Now was the time for the troops of the southern pincer to come into action and small parties of Koch's men began to filter through the Allied defences making for high ground from which they would be able, at a later date, to fire with effect upon the retreating Allied columns. The short December day ended with a stalemate. To the north the early success against Blade Force armour had ended with the main thrust baulked and unable to move forward. To the east the important high ground was still in British hands but a tactical victory had been gained through the destruction of the American armour. To the south and south-west Koch's men were slipping their noose round the Allies, but the end was not yet in sight.

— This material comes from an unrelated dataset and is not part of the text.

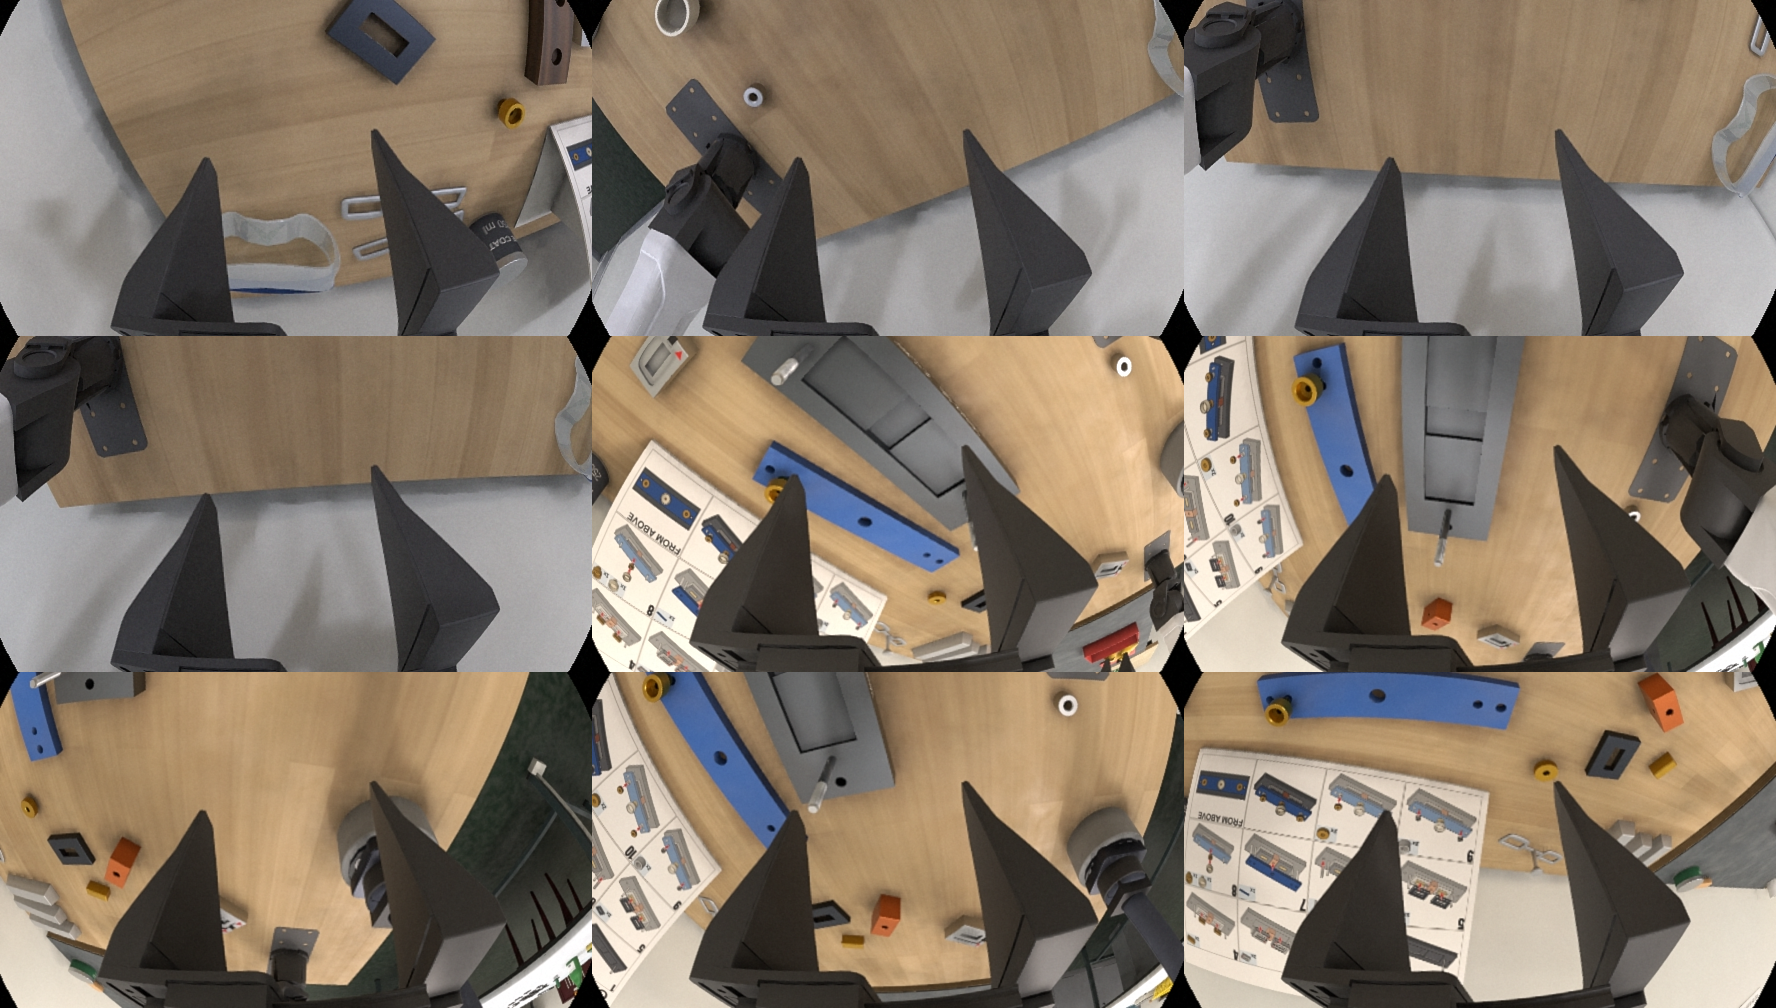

Both sides took the opportunity, during the night of 1/2 December, to improve their positions and to re-organise. New and fresh American armoured forces arrived in the area and relieved the shattered remnants of Blade Force. A small battle group from the Liider Group made a direct and vicious drive towards the Tebourba Gap but the attack faltered and died away in the Allied defensive fire. Then the German tactics changed; Fischer had decided upon a change of plan. He really had no need to move forward at all. If he could bleed the Allied tank strength then this would reduce its potency to a point where it would no longer be able to attain the objective of Tunis. All his battle groups needed to do were to weaken the Allies by continual assault and to confuse them by infiltration. Already there were signs that the Allied forces were becoming nervous as a result of the penetration of their lines by Koch's paratroops for these had, by now, almost completed the southern investment of Tebourba.

The situation on the Allied side was not as serious as the local commanders believed it to be. The Allied tank force was now grouped in and around the Tebourba area gathered into one compact mass, and, given the right leadership, might have driven the Germans back, for Fischer's men were not in a sound tactical situation. They were confined in a narrow area between Tebourba and the Gap and, therefore, subject to fire from all directions. Whichever way they turned to attack they could be fired at.[22] But the Allied tank commanders, and particularly those on the American side, had still not learned the basic lesson of armoured warfare – the use of mass and the need to conserve their machines by not wasting them in tank versus tank combats. The Allied tactic was still to engage in what were, in essence, cavalry charges and the first of a series of such assaults – isolated and unsupported – was launched against the Djedeida Group.

The United States tanks rolled eastwards towards the waiting panzers and at 11:00 hrs battle was joined. The American light tanks drove forward, thirty of them seeking to destroy the panzers and quite unaware that during the night a battery of 8.8cm guns had been sited on the flank of their advance. As the tanks poured through the orchards advancing towards the German positions, they met not only the fire from 7.5cm tank cannon but also a battering from the fast-firing 8.8s. Within 15 minutes, eight American tanks lay smashed or burning on the battlefield. Other American squadrons went in in futile assaults and their efforts, too, were smashed by the fire of the 8.8s and that of six Panzer IVs. The Allied armoured weapon was shattered against the steely panzer defence.